Date: Tue, 14 Feb 2006 23:42:08 -0500	[thread overview]
Message-ID: <1139978528.28292.41.camel@dv> (raw)

Hello!

Current StGIT would refresh all added files on "stg refresh", even if
they are not specified on the command line.  I believe the same is true
for removed files.

That's when it can hurt.  I apply a large patch that modifies and adds
several files.  I want to split the patch into several StGIT patches by
selecting which files belong to which patch.  All files that need to be
modified are already modifies.  It's natural that I add new files using
"stg add" at this stage.  To me, adding files looks very similar to
modifying them.  However, then I create a patch by "stg new" and commit
_some_ files to it using "stg refresh" with those files on the command
line, I discover that _all_ added files have been refreshed.

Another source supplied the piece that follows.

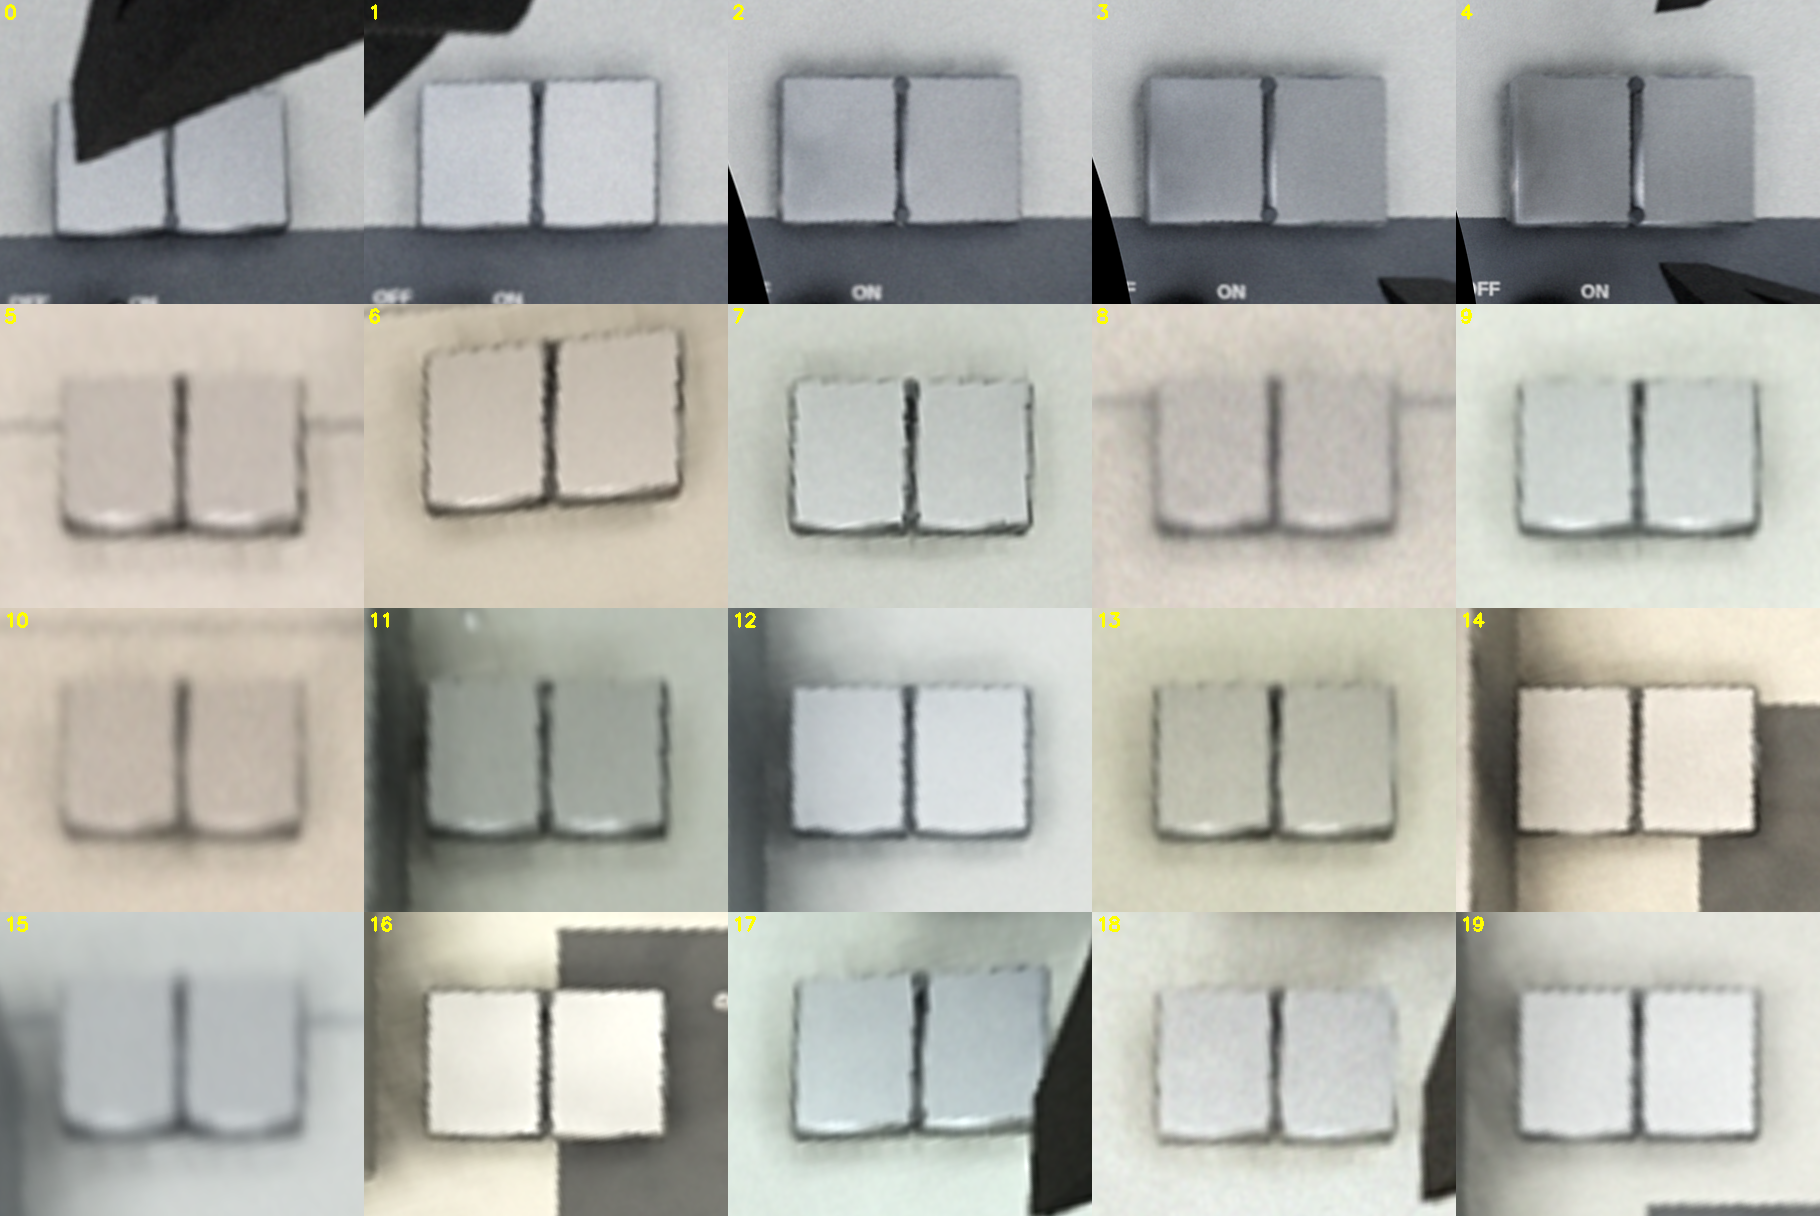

The only workaround seems to be to add only those files that will be
included in the current patch.  The same should be true for renamed
files.

Debugging StGIT shows that it builds correct lists of the files to be
included in the current patch (update_cache in git.py), but they are
never used.  Instead, StGIT runs "git-write-tree" without arguments
(commit in git.py).  While StGIT is careful to only add user-specified
modified files to the directory cache, it does nothing to the added
files, which are in the cache already.

Purely StGIT way of handling this problem would be to remove added files
from the directory cache if they are not being committed.  The problem
is, "stg add" uses the cache, so this would undo "stg add" on files
unused in the current operation.  Either StGIT should restore files in
the cache after the refresh, or there should be a separate StGIT cache
that "stg add" would work on.  The former is potentially unreliable
(what if refresh is interrupted), the later creates an extra layer,
another directory cache no less, this reducing usability of the pure git
commands.

Another approach would be to get rid of "stg add" and "stg rm" and use
"stg refresh --add" and "stg refresh --rm" to add files to the current
patch or to remove them.  It does feel like removal of a useful feature,
since "stg diff" without arguments will no longer show added or removed
files.  Adding and removing files would be too immediate compared to
modifying them.

What I really hope to hear is that there is or there will be a git based
solution.  Either git-write-tree could be changed to only process files
specified on the command line, or there should be some other command
doing that.

Or maybe git-write-tree and other utilities could be changed to work on
a copy of the index file?  I would prefer not to move the
actual .git/index away, but to make a copy for the current "stg refresh"
operation.

-- 
Regards,
Pavel Roskin

             reply	other threads:[~2006-02-15  4:42 UTC|newest]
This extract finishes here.